Springer managed to bring Arizona into financial good standing and increased the state’s rainy day fund. According to reporting by The Daily Courier, Springer was consistently recognized as a “friend of the taxpayer” by the Arizona Federation of Taxpayers. She also spent a lot of time thinking about water issues, and became an unofficial expert on the 1980 Groundwater Act. 

But Springer wasn’t just business, according to AZCentral. She had a personable nature and good sense of humor, even laughing about the Fab Five being compared to the Spice Girls and her title as “Baby Spice.” 

After her time as state treasurer, she unsuccessfully ran for governor and served on the Yavapai County Board of Supervisors. 


Lisa Graham Keegan

Superintendent of Public Instruction

Like her other Fab Fivers, Lisa Graham Keegan’s political career began well before she served as Arizona’s Superintendent of Public Instruction. 

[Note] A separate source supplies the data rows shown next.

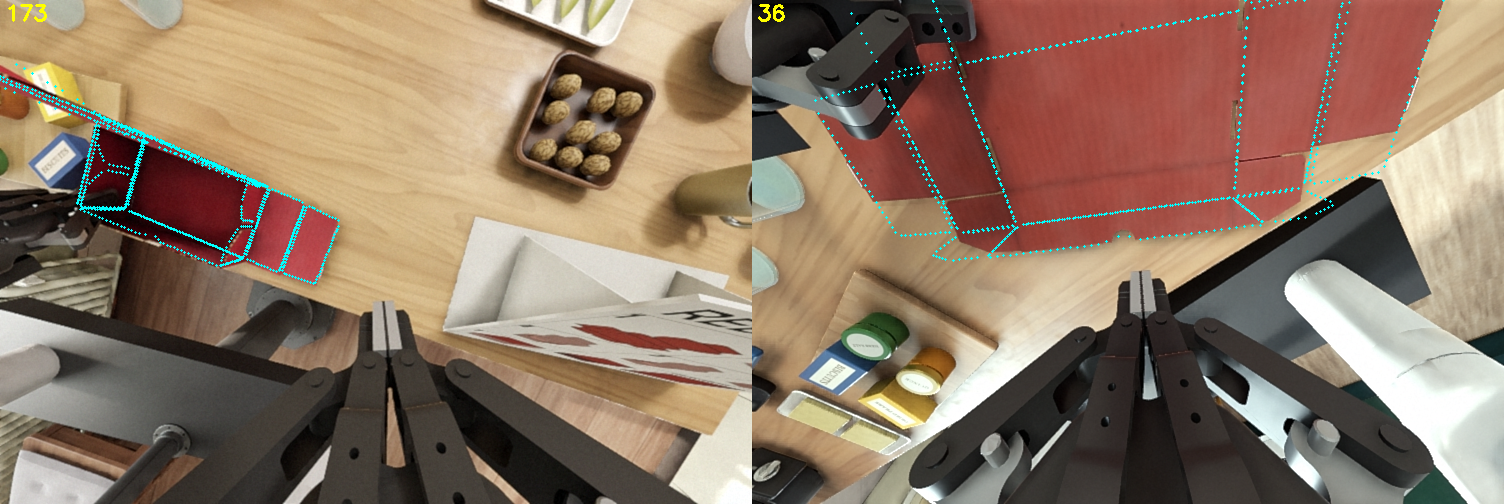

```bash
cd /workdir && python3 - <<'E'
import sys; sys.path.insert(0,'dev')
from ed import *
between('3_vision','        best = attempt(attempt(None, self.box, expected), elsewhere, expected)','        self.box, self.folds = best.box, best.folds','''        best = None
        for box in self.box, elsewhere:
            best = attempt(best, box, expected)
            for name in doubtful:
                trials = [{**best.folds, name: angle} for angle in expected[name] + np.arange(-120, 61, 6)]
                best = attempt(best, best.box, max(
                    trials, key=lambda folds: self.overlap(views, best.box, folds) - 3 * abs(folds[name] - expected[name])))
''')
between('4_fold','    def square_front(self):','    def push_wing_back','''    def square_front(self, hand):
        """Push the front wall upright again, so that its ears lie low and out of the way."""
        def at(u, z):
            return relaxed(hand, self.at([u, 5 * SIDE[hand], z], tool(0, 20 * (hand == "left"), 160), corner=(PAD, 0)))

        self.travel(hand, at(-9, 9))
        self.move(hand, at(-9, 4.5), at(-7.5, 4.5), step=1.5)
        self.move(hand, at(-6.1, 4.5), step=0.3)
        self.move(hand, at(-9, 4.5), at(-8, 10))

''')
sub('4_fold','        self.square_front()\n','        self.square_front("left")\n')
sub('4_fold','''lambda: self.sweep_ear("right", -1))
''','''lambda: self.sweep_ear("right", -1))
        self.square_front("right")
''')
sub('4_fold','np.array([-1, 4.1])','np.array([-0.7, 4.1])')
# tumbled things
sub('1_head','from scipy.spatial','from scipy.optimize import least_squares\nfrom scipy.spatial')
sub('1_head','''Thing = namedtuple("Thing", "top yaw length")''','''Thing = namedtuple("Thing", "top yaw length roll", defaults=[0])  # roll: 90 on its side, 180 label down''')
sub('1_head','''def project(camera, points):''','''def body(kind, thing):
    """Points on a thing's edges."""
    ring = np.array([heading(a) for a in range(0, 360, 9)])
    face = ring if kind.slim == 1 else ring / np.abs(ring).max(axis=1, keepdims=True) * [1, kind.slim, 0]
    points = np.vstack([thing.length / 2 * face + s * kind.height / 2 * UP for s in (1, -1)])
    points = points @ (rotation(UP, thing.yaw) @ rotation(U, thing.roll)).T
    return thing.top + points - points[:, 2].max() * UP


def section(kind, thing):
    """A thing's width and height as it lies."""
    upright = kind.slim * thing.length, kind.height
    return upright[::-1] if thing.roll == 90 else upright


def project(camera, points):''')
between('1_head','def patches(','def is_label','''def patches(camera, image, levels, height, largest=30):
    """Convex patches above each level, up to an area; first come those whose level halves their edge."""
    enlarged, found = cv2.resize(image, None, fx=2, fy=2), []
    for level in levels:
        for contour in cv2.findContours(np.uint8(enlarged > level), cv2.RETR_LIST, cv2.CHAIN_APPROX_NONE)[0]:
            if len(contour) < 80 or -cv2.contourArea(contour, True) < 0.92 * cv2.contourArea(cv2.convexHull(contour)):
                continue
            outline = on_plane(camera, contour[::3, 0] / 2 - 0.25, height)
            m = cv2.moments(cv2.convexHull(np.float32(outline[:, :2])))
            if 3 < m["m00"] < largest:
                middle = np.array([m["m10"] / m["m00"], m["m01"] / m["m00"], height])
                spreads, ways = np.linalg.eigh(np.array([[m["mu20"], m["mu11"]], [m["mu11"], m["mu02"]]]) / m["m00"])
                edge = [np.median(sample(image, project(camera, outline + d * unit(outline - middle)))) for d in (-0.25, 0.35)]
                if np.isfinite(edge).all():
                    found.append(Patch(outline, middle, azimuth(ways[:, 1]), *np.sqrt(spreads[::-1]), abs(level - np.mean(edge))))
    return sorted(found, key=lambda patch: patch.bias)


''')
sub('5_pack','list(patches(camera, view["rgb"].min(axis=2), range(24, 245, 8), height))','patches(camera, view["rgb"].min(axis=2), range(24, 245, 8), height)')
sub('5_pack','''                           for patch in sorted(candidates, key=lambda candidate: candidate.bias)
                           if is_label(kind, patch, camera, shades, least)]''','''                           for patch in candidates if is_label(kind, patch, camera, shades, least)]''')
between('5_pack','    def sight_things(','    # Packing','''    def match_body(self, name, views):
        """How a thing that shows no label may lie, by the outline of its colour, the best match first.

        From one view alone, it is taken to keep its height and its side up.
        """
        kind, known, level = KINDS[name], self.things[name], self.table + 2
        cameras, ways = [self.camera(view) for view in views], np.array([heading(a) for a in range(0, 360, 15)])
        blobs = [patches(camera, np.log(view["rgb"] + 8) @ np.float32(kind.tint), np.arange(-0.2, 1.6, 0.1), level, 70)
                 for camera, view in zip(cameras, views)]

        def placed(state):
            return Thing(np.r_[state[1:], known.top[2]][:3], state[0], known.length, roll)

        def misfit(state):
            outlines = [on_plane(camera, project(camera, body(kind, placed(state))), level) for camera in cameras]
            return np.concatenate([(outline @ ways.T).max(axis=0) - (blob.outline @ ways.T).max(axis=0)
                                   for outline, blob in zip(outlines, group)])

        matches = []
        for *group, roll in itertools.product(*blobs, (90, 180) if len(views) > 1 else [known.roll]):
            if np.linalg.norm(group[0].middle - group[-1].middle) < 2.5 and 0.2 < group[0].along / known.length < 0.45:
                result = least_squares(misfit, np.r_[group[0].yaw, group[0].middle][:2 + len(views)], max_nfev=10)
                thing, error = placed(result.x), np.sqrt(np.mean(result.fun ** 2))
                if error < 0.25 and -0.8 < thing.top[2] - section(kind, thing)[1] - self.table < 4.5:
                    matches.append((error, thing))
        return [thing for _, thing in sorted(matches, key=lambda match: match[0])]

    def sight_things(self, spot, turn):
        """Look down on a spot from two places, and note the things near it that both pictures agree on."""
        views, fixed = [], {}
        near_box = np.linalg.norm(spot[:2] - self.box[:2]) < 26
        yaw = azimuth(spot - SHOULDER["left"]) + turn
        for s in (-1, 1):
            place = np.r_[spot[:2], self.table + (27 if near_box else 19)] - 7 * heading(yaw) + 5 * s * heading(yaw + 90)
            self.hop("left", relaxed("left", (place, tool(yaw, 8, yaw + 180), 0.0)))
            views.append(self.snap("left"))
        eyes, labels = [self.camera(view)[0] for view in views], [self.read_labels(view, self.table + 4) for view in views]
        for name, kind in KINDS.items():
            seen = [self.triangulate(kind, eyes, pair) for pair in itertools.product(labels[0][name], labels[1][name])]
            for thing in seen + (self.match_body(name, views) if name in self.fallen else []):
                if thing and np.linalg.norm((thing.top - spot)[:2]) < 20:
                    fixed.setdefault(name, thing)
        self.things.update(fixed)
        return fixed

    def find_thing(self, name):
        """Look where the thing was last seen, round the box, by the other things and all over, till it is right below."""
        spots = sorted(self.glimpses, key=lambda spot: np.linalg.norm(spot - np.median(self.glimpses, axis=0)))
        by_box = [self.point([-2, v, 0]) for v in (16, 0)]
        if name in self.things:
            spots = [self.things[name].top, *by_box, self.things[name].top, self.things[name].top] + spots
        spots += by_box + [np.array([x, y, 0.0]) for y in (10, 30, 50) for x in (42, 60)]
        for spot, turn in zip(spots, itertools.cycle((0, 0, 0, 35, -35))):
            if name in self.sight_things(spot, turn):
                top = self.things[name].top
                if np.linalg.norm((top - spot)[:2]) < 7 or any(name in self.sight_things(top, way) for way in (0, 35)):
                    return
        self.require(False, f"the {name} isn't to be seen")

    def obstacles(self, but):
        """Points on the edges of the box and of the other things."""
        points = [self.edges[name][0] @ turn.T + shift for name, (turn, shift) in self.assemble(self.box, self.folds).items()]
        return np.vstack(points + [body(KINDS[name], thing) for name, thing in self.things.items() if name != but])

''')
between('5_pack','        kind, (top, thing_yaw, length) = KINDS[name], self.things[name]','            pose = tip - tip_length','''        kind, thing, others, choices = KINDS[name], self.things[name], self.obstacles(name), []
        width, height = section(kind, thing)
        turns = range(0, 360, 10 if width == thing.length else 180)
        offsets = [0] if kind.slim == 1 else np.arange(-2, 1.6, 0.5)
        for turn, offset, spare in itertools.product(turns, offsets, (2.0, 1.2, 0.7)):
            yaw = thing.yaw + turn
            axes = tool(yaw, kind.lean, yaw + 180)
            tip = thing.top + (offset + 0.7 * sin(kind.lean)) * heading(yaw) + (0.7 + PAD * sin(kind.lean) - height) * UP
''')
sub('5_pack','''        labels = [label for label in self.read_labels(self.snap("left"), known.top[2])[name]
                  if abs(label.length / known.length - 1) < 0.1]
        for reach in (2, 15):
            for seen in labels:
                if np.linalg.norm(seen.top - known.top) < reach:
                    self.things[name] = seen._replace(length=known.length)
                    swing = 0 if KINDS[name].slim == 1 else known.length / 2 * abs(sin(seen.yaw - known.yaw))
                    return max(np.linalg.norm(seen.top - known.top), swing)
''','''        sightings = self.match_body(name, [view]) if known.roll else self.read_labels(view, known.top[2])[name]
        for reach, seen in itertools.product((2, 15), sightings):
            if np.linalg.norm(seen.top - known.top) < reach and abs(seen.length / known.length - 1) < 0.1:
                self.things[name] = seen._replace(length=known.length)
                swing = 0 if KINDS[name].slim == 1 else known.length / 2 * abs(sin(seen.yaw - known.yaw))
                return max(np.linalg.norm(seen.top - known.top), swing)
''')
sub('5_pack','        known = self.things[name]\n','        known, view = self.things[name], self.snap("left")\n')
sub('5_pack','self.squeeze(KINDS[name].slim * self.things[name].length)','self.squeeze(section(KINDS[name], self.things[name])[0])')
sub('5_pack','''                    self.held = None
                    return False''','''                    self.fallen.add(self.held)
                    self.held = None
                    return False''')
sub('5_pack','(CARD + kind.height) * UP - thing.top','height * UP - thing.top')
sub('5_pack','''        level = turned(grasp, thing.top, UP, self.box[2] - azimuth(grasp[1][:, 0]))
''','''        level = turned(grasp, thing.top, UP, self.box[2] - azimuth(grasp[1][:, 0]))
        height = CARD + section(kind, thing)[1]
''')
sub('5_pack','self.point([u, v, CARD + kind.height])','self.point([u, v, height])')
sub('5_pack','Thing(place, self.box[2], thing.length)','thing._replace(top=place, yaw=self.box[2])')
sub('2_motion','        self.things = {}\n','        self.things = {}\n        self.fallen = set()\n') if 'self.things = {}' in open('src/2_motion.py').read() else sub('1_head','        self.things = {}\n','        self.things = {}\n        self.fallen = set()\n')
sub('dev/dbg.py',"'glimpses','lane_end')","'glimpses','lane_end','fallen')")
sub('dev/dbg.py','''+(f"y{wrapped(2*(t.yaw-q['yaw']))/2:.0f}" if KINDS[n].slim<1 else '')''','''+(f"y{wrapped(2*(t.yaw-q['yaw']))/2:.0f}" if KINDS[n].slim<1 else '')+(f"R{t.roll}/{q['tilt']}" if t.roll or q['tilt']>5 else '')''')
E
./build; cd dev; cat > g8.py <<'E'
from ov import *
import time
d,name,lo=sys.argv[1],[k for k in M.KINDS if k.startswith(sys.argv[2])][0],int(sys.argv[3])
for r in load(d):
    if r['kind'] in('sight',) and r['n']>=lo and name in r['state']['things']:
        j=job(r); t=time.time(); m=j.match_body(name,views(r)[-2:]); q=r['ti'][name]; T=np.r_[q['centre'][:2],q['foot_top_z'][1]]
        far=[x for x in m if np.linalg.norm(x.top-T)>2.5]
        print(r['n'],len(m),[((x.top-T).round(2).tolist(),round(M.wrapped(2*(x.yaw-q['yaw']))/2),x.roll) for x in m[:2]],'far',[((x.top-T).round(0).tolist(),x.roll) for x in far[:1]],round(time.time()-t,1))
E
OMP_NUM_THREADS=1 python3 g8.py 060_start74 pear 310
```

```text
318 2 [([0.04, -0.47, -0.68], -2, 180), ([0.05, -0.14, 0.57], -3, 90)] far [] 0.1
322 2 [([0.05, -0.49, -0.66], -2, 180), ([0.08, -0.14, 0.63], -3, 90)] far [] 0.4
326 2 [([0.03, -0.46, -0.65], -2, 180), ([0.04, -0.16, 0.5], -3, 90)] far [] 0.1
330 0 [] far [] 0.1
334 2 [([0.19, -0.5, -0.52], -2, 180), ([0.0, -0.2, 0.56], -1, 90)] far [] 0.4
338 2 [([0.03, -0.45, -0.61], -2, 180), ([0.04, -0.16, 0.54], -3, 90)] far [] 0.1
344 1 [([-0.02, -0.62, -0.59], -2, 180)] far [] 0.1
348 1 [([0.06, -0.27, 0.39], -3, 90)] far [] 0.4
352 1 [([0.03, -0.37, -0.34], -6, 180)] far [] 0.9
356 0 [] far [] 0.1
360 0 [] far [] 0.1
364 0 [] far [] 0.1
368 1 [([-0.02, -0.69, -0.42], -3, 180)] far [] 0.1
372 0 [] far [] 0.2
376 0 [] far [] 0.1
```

Prior to that role she served two terms in the Arizona House of Representatives, from 1991 to 1995. While there, she served as chair of the Education Committee.

As superintendent she oversaw the state’s charter school program and worked on test standards. Some of her moves were controversial, like her enactment of Arizona’s Instrument to Measure Standards (AIMS). Those standards set goals for math, reading, writing, and science that students must meet to graduate. 

In response to criticism of the standards Keegan took the tests herself and posted her passing results.